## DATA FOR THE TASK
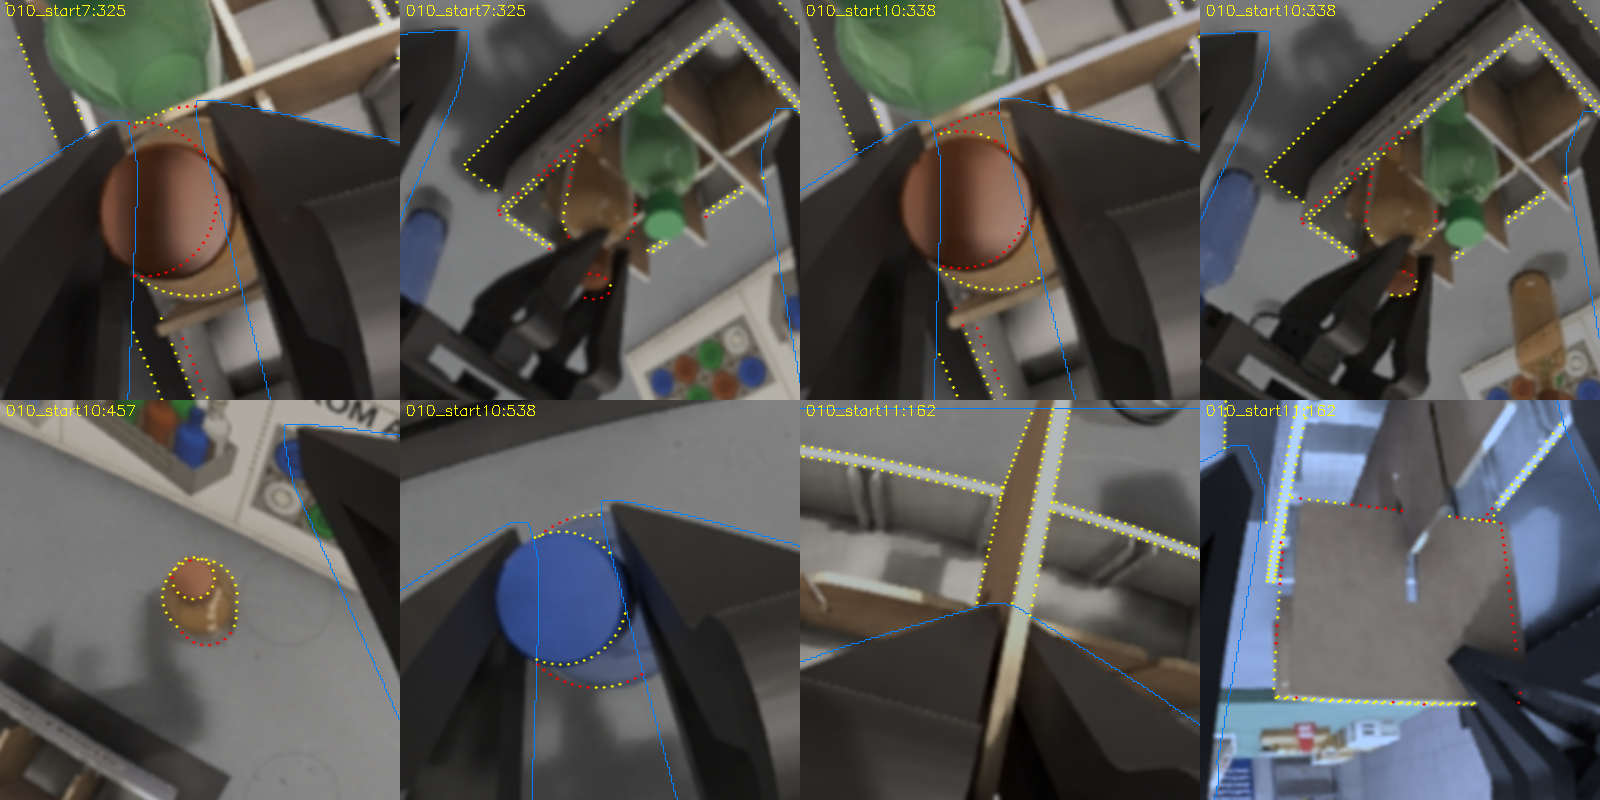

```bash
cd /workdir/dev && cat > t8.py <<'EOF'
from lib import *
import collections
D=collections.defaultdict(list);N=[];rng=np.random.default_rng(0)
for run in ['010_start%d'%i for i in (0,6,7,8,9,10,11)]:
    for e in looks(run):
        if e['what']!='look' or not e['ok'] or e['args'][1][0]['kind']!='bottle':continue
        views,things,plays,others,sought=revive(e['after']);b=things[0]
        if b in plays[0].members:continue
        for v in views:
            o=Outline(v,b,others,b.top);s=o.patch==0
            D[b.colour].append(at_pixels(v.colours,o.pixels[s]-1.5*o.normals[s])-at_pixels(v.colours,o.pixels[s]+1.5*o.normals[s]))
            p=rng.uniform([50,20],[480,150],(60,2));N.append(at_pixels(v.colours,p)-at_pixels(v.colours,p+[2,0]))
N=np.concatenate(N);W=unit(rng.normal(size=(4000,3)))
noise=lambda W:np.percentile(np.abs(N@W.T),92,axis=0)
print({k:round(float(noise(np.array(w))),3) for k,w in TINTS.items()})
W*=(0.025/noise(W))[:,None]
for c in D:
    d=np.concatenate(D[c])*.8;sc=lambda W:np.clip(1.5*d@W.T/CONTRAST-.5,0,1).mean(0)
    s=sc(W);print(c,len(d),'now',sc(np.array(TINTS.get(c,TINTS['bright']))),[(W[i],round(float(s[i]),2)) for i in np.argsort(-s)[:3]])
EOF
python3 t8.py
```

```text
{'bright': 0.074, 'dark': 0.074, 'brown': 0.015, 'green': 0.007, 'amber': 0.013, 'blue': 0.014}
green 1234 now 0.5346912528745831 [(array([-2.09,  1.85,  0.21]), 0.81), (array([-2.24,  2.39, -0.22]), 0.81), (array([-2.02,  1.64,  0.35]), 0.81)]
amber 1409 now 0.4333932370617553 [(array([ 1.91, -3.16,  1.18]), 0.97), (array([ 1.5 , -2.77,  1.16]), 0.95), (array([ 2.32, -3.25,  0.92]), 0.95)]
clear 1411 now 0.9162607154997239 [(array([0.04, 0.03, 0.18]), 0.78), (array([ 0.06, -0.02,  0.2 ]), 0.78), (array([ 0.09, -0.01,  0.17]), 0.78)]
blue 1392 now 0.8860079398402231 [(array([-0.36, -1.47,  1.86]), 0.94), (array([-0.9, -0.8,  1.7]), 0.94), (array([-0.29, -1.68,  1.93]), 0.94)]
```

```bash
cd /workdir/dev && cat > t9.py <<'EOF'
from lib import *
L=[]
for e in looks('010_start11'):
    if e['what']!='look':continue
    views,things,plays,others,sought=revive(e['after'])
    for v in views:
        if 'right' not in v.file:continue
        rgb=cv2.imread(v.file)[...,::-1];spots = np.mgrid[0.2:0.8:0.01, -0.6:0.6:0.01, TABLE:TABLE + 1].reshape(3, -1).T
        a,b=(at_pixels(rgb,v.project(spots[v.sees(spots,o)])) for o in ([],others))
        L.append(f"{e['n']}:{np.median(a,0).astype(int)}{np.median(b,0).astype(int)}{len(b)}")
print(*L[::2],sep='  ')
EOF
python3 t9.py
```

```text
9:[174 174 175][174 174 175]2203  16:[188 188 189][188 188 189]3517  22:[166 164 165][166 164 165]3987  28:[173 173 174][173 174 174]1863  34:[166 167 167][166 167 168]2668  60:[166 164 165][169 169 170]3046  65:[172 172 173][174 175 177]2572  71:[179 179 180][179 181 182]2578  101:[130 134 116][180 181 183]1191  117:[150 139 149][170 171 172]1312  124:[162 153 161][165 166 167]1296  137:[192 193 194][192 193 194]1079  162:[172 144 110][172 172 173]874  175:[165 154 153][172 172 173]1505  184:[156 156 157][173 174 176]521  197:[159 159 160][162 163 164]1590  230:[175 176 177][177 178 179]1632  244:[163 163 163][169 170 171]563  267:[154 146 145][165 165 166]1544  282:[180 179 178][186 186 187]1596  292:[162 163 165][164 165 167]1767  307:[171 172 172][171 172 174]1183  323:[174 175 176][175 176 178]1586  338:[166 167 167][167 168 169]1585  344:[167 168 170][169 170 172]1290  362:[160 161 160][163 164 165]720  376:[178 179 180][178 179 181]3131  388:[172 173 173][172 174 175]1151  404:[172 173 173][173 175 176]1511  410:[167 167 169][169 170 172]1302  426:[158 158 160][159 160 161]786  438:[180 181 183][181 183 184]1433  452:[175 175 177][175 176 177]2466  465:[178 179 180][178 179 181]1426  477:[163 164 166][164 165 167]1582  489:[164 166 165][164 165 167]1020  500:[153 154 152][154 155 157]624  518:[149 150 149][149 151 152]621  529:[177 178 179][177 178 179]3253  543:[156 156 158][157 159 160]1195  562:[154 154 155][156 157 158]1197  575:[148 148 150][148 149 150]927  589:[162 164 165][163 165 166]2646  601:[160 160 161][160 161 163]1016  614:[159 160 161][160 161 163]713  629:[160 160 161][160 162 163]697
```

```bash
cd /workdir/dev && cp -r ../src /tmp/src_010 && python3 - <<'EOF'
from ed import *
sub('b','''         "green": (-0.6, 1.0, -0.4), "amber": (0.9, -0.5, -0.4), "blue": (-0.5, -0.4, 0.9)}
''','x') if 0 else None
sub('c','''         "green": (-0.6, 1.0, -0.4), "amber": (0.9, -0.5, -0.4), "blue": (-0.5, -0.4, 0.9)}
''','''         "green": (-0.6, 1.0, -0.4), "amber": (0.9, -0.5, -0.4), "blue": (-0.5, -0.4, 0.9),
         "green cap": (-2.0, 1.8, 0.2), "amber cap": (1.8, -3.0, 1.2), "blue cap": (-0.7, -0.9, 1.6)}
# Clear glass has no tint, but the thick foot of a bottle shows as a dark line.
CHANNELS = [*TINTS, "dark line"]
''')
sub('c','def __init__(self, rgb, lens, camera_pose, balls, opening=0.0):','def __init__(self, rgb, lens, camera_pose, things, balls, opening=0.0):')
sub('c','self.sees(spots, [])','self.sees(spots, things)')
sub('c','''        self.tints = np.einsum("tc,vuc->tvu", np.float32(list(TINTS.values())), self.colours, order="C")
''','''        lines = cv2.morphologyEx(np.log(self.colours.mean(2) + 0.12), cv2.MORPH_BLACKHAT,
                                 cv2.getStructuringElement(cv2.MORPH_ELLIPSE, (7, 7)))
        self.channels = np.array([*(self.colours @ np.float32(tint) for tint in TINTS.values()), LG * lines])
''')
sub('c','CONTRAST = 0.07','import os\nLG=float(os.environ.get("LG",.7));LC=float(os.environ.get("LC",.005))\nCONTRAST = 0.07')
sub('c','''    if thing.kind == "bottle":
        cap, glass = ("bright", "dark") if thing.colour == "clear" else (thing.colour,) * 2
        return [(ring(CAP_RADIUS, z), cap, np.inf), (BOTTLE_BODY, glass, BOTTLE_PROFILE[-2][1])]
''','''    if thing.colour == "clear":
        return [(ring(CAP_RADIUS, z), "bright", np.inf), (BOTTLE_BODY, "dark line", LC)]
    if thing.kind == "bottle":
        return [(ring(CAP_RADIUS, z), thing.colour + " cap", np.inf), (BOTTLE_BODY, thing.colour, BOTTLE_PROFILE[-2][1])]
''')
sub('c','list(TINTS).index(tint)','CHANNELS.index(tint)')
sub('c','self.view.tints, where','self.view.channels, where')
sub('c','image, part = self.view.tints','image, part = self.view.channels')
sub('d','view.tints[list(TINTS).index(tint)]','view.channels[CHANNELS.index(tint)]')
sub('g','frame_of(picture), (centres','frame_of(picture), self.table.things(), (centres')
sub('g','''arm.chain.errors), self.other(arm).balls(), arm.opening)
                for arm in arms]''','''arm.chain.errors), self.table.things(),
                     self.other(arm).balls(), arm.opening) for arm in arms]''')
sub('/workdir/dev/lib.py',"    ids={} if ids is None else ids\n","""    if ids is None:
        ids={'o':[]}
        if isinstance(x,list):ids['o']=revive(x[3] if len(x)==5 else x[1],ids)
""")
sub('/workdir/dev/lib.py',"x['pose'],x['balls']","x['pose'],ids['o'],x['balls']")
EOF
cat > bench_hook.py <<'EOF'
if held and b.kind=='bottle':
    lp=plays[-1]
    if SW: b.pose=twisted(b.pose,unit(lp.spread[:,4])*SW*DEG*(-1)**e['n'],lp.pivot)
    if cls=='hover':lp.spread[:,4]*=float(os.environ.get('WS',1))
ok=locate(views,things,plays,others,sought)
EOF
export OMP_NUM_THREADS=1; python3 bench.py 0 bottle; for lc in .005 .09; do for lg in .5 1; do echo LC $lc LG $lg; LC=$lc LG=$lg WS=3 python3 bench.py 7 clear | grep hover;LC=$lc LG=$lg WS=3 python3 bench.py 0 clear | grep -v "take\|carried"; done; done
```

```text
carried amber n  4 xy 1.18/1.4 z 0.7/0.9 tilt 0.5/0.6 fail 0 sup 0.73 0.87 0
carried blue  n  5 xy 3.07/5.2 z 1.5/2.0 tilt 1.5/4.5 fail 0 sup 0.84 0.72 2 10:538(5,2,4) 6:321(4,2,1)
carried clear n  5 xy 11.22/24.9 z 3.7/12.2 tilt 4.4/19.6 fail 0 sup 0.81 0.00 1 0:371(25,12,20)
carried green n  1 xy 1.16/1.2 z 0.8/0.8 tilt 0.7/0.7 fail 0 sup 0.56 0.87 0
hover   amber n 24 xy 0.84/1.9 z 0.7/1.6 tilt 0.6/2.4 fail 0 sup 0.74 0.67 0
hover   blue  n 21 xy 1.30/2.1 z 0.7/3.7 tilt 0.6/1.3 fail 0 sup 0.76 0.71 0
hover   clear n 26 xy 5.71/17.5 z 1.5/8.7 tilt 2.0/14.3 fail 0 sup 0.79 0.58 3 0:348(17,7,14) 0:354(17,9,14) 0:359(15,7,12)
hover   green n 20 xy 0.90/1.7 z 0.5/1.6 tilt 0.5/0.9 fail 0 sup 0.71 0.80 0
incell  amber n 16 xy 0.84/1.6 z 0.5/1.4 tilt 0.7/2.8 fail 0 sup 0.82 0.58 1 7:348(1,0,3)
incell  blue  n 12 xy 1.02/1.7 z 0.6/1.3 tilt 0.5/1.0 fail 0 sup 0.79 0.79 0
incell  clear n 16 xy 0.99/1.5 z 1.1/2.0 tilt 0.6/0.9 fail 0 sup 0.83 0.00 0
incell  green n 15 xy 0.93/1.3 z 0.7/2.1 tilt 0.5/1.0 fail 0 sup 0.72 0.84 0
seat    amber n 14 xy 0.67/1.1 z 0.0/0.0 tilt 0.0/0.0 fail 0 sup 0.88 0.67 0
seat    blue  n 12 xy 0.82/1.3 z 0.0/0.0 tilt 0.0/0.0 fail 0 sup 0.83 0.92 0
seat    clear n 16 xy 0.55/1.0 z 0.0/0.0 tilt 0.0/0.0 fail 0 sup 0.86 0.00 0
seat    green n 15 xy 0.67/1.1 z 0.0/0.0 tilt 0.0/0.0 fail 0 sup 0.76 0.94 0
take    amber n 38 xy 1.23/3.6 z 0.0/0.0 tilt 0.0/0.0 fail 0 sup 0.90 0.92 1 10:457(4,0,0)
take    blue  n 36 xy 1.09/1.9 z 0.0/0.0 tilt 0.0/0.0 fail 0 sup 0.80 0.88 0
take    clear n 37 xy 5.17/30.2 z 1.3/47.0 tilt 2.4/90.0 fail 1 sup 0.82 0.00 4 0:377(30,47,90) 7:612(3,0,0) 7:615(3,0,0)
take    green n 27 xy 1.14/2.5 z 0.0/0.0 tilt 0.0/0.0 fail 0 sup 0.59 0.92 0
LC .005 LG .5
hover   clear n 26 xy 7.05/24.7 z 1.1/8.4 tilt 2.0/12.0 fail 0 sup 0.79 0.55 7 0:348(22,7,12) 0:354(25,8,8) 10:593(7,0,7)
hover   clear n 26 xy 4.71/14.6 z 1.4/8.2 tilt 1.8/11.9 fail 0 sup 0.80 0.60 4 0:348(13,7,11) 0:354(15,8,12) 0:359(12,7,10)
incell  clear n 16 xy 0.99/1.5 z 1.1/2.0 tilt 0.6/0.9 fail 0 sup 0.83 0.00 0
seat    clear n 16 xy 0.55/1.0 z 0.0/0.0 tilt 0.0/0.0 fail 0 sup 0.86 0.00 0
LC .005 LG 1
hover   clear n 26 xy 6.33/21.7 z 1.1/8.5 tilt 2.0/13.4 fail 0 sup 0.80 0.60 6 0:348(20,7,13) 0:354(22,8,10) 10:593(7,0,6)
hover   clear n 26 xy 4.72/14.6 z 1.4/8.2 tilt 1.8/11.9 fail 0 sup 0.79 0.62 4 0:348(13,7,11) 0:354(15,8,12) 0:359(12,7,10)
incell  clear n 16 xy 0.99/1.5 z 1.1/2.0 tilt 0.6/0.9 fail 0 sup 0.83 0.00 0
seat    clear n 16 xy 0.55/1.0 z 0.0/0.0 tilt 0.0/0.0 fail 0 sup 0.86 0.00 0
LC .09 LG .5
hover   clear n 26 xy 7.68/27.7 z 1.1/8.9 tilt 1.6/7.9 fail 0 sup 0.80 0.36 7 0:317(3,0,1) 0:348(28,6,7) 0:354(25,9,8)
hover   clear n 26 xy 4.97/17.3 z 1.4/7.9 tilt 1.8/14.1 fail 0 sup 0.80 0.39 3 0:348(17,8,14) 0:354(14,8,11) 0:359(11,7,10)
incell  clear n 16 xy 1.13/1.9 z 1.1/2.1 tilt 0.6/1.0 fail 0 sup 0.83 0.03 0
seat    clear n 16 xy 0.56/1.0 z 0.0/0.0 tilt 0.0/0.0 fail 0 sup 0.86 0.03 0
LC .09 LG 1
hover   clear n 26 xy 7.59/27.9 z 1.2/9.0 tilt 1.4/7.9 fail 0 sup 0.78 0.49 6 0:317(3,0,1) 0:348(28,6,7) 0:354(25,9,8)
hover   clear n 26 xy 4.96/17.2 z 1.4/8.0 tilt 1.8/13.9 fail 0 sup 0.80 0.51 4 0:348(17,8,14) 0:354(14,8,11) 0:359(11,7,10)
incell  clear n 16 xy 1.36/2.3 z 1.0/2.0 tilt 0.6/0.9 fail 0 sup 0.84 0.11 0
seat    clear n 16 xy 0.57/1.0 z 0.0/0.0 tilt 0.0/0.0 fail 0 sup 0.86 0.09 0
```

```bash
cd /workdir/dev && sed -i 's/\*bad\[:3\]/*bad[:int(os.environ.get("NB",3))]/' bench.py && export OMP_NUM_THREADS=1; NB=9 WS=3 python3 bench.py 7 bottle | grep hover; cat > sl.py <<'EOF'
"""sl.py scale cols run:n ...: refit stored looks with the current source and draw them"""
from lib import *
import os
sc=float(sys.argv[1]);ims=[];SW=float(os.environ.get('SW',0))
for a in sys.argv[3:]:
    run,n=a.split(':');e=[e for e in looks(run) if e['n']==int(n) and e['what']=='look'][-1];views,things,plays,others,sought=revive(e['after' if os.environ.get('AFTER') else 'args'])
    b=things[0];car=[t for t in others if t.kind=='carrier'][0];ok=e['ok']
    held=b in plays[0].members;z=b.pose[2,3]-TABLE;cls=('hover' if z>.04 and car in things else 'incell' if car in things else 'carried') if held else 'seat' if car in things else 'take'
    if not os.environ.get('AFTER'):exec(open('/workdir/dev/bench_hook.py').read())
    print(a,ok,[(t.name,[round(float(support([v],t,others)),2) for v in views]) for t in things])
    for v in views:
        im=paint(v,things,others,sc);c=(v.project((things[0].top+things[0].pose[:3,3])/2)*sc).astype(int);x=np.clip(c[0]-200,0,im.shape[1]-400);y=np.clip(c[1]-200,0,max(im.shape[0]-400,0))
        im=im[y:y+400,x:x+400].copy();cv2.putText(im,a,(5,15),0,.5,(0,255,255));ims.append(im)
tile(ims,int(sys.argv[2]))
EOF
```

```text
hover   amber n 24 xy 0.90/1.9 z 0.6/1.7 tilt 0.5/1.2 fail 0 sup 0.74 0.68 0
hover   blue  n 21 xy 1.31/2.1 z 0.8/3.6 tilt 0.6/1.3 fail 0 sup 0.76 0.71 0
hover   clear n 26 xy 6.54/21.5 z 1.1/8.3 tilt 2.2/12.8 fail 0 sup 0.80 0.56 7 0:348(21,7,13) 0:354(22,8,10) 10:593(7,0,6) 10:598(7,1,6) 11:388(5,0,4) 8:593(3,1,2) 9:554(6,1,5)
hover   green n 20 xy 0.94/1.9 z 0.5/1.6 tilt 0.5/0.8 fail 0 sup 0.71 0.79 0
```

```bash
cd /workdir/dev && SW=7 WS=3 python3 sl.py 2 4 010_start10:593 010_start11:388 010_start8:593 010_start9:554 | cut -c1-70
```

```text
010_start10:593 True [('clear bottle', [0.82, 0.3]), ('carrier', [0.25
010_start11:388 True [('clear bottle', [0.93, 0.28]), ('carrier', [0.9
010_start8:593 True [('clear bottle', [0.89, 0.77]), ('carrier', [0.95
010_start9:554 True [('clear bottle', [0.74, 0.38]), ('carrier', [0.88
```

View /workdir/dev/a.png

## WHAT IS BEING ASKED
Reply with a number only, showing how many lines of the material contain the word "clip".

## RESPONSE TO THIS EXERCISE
2